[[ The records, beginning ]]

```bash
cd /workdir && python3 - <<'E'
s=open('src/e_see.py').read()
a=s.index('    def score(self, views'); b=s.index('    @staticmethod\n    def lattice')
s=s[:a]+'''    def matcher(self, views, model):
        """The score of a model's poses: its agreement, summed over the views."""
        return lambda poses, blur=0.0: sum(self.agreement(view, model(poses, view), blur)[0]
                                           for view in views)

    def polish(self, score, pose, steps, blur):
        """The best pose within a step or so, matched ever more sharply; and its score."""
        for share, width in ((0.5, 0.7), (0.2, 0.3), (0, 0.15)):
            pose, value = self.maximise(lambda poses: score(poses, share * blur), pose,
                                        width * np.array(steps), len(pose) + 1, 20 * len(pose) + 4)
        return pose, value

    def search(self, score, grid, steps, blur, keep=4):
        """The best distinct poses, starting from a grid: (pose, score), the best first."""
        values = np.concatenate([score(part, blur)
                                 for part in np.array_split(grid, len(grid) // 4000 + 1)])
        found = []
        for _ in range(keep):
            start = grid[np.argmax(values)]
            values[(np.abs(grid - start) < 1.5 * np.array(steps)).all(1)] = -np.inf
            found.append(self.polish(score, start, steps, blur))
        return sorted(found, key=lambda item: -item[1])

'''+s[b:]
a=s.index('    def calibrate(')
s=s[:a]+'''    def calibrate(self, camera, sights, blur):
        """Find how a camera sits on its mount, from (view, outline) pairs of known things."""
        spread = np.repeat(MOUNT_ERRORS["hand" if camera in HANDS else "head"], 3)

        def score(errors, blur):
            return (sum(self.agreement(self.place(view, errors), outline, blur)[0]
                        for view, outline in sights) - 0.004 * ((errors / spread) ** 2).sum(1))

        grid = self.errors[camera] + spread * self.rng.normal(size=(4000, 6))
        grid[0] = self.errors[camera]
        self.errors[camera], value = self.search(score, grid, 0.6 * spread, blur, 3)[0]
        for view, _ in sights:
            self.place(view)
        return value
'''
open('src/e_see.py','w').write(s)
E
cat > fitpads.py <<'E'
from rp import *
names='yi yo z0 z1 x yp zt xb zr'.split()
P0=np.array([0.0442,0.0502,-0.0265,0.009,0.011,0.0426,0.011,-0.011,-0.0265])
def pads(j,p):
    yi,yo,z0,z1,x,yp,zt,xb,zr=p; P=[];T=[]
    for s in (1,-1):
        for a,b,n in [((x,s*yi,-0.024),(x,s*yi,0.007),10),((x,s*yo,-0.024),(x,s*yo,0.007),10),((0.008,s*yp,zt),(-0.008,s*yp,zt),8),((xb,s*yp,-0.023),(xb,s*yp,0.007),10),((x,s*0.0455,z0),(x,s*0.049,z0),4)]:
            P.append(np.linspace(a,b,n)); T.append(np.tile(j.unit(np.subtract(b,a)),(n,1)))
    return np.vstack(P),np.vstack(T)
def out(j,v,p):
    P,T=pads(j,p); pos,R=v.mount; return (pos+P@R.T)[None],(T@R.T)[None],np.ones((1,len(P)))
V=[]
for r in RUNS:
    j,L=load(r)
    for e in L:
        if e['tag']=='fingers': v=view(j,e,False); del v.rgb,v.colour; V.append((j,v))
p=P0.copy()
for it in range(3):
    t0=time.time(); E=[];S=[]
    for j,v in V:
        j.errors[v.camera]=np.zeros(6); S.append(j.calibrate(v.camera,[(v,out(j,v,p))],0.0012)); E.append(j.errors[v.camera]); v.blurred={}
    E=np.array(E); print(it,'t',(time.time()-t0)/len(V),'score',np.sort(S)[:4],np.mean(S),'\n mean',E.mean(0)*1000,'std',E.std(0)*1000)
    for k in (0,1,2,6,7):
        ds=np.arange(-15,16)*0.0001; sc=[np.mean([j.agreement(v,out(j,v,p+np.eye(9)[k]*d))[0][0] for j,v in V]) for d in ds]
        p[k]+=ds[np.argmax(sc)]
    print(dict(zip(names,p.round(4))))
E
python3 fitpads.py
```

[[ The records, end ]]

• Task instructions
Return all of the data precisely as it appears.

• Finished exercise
```bash
cd /workdir && python3 - <<'E'
s=open('src/e_see.py').read()
a=s.index('    def score(self, views'); b=s.index('    @staticmethod\n    def lattice')
s=s[:a]+'''    def matcher(self, views, model):
        """The score of a model's poses: its agreement, summed over the views."""
        return lambda poses, blur=0.0: sum(self.agreement(view, model(poses, view), blur)[0]
                                           for view in views)

    def polish(self, score, pose, steps, blur):
        """The best pose within a step or so, matched ever more sharply; and its score."""
        for share, width in ((0.5, 0.7), (0.2, 0.3), (0, 0.15)):
            pose, value = self.maximise(lambda poses: score(poses, share * blur), pose,
                                        width * np.array(steps), len(pose) + 1, 20 * len(pose) + 4)
        return pose, value

    def search(self, score, grid, steps, blur, keep=4):
        """The best distinct poses, starting from a grid: (pose, score), the best first."""
        values = np.concatenate([score(part, blur)
                                 for part in np.array_split(grid, len(grid) // 4000 + 1)])
        found = []
        for _ in range(keep):
            start = grid[np.argmax(values)]
            values[(np.abs(grid - start) < 1.5 * np.array(steps)).all(1)] = -np.inf
            found.append(self.polish(score, start, steps, blur))
        return sorted(found, key=lambda item: -item[1])

'''+s[b:]
a=s.index('    def calibrate(')
s=s[:a]+'''    def calibrate(self, camera, sights, blur):
        """Find how a camera sits on its mount, from (view, outline) pairs of known things."""
        spread = np.repeat(MOUNT_ERRORS["hand" if camera in HANDS else "head"], 3)

        def score(errors, blur):
            return (sum(self.agreement(self.place(view, errors), outline, blur)[0]
                        for view, outline in sights) - 0.004 * ((errors / spread) ** 2).sum(1))

        grid = self.errors[camera] + spread * self.rng.normal(size=(4000, 6))
        grid[0] = self.errors[camera]
        self.errors[camera], value = self.search(score, grid, 0.6 * spread, blur, 3)[0]
        for view, _ in sights:
            self.place(view)
        return value
'''
open('src/e_see.py','w').write(s)
E
cat > fitpads.py <<'E'
from rp import *
names='yi yo z0 z1 x yp zt xb zr'.split()
P0=np.array([0.0442,0.0502,-0.0265,0.009,0.011,0.0426,0.011,-0.011,-0.0265])
def pads(j,p):
    yi,yo,z0,z1,x,yp,zt,xb,zr=p; P=[];T=[]
    for s in (1,-1):
        for a,b,n in [((x,s*yi,-0.024),(x,s*yi,0.007),10),((x,s*yo,-0.024),(x,s*yo,0.007),10),((0.008,s*yp,zt),(-0.008,s*yp,zt),8),((xb,s*yp,-0.023),(xb,s*yp,0.007),10),((x,s*0.0455,z0),(x,s*0.049,z0),4)]:
            P.append(np.linspace(a,b,n)); T.append(np.tile(j.unit(np.subtract(b,a)),(n,1)))
    return np.vstack(P),np.vstack(T)
def out(j,v,p):
    P,T=pads(j,p); pos,R=v.mount; return (pos+P@R.T)[None],(T@R.T)[None],np.ones((1,len(P)))
V=[]
for r in RUNS:
    j,L=load(r)
    for e in L:
        if e['tag']=='fingers': v=view(j,e,False); del v.rgb,v.colour; V.append((j,v))
p=P0.copy()
for it in range(3):
    t0=time.time(); E=[];S=[]
    for j,v in V:
        j.errors[v.camera]=np.zeros(6); S.append(j.calibrate(v.camera,[(v,out(j,v,p))],0.0012)); E.append(j.errors[v.camera]); v.blurred={}
    E=np.array(E); print(it,'t',(time.time()-t0)/len(V),'score',np.sort(S)[:4],np.mean(S),'\n mean',E.mean(0)*1000,'std',E.std(0)*1000)
    for k in (0,1,2,6,7):
        ds=np.arange(-15,16)*0.0001; sc=[np.mean([j.agreement(v,out(j,v,p+np.eye(9)[k]*d))[0][0] for j,v in V]) for d in ds]
        p[k]+=ds[np.argmax(sc)]
    print(dict(zip(names,p.round(4))))
E
python3 fitpads.py
```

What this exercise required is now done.